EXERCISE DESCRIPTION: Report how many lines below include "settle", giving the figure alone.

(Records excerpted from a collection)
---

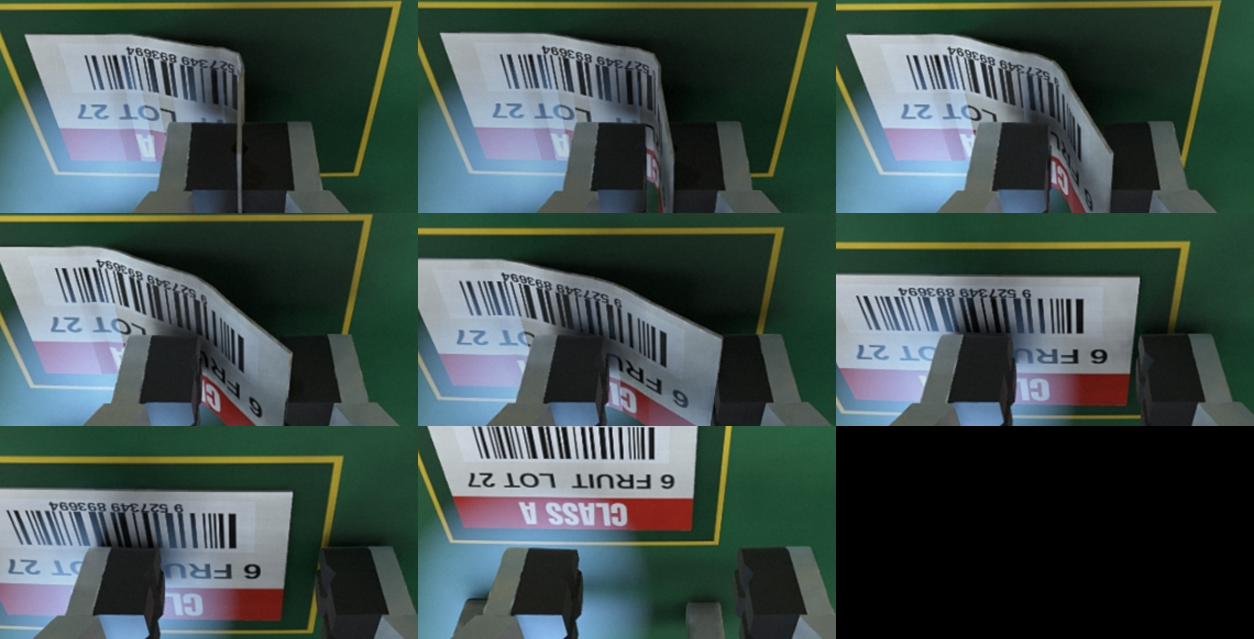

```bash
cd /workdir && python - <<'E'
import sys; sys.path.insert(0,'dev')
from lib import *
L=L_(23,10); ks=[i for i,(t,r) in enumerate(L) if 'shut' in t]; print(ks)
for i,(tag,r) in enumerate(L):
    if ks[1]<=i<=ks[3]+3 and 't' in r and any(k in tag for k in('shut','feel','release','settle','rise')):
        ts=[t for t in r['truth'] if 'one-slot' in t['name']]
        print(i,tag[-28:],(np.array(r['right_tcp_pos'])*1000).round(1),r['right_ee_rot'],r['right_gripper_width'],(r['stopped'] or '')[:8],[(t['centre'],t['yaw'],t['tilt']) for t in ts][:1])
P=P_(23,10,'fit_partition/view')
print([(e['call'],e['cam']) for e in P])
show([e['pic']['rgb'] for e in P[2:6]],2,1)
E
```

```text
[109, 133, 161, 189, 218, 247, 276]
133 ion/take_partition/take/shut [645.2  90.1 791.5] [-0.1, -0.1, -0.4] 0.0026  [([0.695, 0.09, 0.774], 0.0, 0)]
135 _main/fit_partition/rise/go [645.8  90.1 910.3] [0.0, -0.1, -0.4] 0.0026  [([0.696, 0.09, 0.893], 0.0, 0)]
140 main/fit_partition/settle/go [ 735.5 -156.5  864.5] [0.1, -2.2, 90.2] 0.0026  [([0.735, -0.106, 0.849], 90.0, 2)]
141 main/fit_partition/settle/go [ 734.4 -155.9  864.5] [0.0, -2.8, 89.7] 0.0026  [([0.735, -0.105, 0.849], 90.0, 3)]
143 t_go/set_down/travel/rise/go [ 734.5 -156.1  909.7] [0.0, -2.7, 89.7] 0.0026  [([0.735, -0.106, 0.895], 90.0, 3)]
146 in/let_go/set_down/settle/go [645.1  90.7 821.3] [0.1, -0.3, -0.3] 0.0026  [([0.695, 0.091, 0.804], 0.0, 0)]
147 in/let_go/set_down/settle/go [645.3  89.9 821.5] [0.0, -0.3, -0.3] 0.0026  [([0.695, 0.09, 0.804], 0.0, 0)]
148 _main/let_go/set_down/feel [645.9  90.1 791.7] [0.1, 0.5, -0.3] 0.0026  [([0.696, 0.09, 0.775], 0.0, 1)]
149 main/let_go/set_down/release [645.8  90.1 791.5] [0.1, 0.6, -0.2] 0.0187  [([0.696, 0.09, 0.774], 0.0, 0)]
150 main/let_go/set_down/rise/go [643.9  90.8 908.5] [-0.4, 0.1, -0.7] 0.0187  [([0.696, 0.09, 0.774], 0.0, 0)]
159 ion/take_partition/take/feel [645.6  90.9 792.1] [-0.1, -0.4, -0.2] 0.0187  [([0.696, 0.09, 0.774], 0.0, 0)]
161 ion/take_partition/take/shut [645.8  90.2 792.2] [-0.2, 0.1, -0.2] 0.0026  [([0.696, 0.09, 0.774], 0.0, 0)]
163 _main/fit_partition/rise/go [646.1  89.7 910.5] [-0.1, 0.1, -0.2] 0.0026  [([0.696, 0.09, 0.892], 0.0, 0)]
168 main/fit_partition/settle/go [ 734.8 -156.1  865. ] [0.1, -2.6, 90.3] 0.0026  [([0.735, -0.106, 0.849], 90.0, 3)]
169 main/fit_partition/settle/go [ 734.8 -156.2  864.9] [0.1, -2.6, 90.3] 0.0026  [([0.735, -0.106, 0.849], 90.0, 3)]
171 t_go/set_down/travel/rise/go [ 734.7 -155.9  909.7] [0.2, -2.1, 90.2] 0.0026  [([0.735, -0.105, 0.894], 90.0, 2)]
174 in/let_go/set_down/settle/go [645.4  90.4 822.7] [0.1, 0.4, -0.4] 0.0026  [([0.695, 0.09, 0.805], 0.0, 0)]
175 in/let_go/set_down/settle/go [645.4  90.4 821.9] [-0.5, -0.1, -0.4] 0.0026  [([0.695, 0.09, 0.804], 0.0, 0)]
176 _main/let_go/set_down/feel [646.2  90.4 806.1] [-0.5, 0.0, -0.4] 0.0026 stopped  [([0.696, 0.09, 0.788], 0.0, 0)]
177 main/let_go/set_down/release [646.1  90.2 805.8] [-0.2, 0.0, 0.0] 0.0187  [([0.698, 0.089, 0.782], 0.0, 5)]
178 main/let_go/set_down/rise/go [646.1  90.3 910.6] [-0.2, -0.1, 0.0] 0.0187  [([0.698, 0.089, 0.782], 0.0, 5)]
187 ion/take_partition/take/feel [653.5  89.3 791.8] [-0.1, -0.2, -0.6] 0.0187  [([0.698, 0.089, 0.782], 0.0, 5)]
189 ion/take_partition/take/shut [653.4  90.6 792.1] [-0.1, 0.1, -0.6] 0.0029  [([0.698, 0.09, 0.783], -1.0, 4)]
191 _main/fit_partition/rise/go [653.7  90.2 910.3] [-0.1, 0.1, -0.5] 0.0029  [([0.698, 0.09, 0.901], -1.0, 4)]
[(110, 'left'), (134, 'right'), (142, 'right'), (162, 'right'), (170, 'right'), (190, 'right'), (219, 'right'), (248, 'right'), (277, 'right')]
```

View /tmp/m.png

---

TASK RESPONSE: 9